A Permeating Liquid Droplet CFD simulation is essential for improving water filtration systems. In many industries, like oil recovery, we need to separate small drops of oil from water using special filters called membranes. Understanding how a permeating liquid droplet squeezes through tiny holes is very difficult to see in real life. Therefore, engineers use Permeating Liquid Droplet ANSYS Fluent simulations to model this process on a computer.

By using moving Oil droplet CFD simulation, we can predict if the oil will pass through the filter or get stuck. This simulation focuses on the competition between different forces, like drag from the water and surface tension of the oil. This report details a Permeating oil droplet Fluent study based on the scientific work of Salama (2020). We use advanced VOF modeling to track the exact shape of the droplet as it deforms. This helps engineers design better membranes that stay clean and work efficiently. For more examples of mixing and separating fluids, please explore our Multiphase tutorials: https://cfdland.com/product-category/module/multiphase-cfd-simulation/

• Reference [1]: Salama, Amgad. “Investigation of the onset of the breakup of a permeating oil droplet at a membrane surface in crossflow filtration: A new model and CFD verification.” International Journal of Multiphase Flow126 (2020): 103255.
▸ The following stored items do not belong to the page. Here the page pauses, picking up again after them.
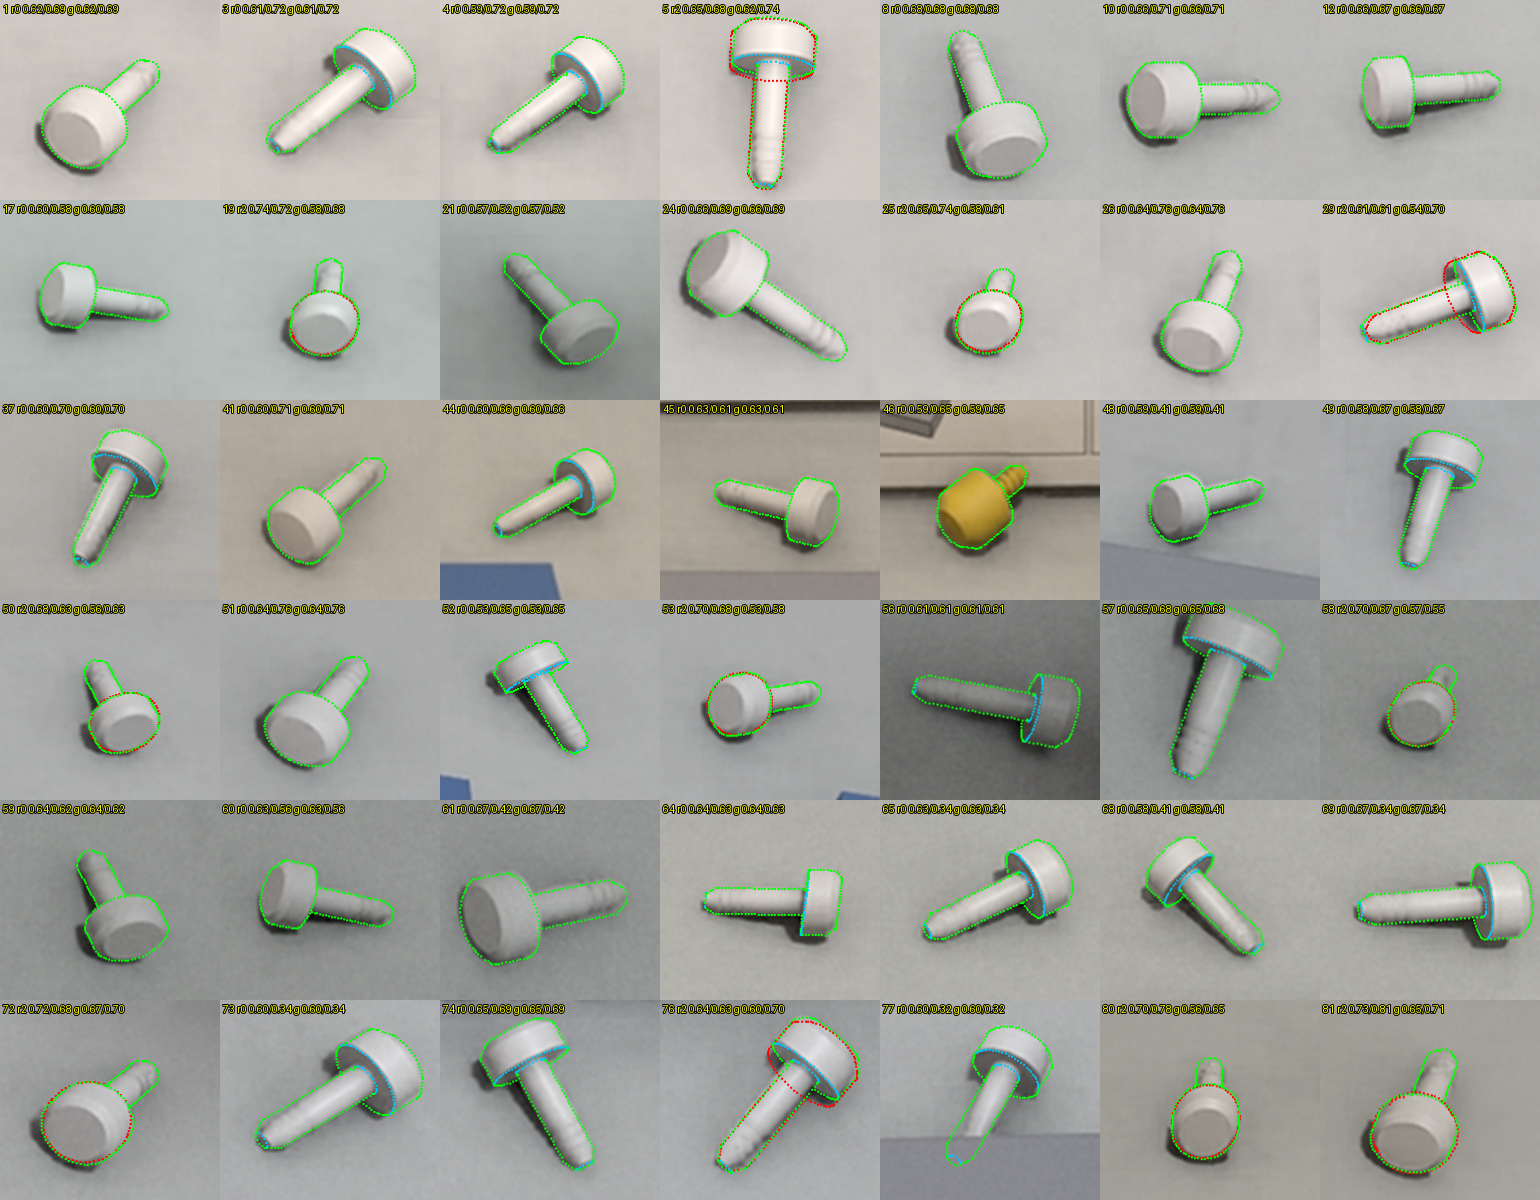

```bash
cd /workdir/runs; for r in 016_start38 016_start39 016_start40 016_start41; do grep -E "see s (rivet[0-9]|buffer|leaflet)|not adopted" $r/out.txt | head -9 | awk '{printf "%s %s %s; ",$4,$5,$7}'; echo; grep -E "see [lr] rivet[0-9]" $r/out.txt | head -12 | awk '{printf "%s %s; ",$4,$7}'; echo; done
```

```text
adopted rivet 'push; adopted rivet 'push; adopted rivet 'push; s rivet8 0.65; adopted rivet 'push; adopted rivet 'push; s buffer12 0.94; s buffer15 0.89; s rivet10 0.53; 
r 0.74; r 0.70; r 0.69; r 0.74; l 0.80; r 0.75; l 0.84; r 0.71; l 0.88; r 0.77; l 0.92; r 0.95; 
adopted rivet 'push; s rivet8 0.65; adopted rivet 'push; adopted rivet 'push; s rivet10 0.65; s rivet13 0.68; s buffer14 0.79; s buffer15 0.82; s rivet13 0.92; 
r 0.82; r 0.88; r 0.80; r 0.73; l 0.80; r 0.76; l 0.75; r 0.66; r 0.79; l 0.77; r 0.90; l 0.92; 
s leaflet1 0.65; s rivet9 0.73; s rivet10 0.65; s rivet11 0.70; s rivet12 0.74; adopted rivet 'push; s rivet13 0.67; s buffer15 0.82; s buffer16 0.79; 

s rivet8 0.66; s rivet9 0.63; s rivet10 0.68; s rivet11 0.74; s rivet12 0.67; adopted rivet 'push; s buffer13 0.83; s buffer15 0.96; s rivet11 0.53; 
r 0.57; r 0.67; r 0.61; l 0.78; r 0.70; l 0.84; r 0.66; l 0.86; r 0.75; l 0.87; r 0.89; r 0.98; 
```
Figure 1:  A schematic diagram showing the theoretical pinning mechanism of an oil droplet over a pore opening [1].

Simulation Process: Fluent VOF Setup and Mesh Adaptation for Droplet Physics

The simulation process for this Permeating Liquid Droplet CFD analysis started with a specific 3D geometry. We followed the validated research to create a channel with a single pore opening at the bottom and surrounding walls with Periodic boundary condition. To solve the equations accurately, we generated a mesh using polyhedral cells. The final mesh contained 63,908 cells. Polyhedral cells are excellent for ANSYS Fluent because they give accurate results with fewer cells than other types.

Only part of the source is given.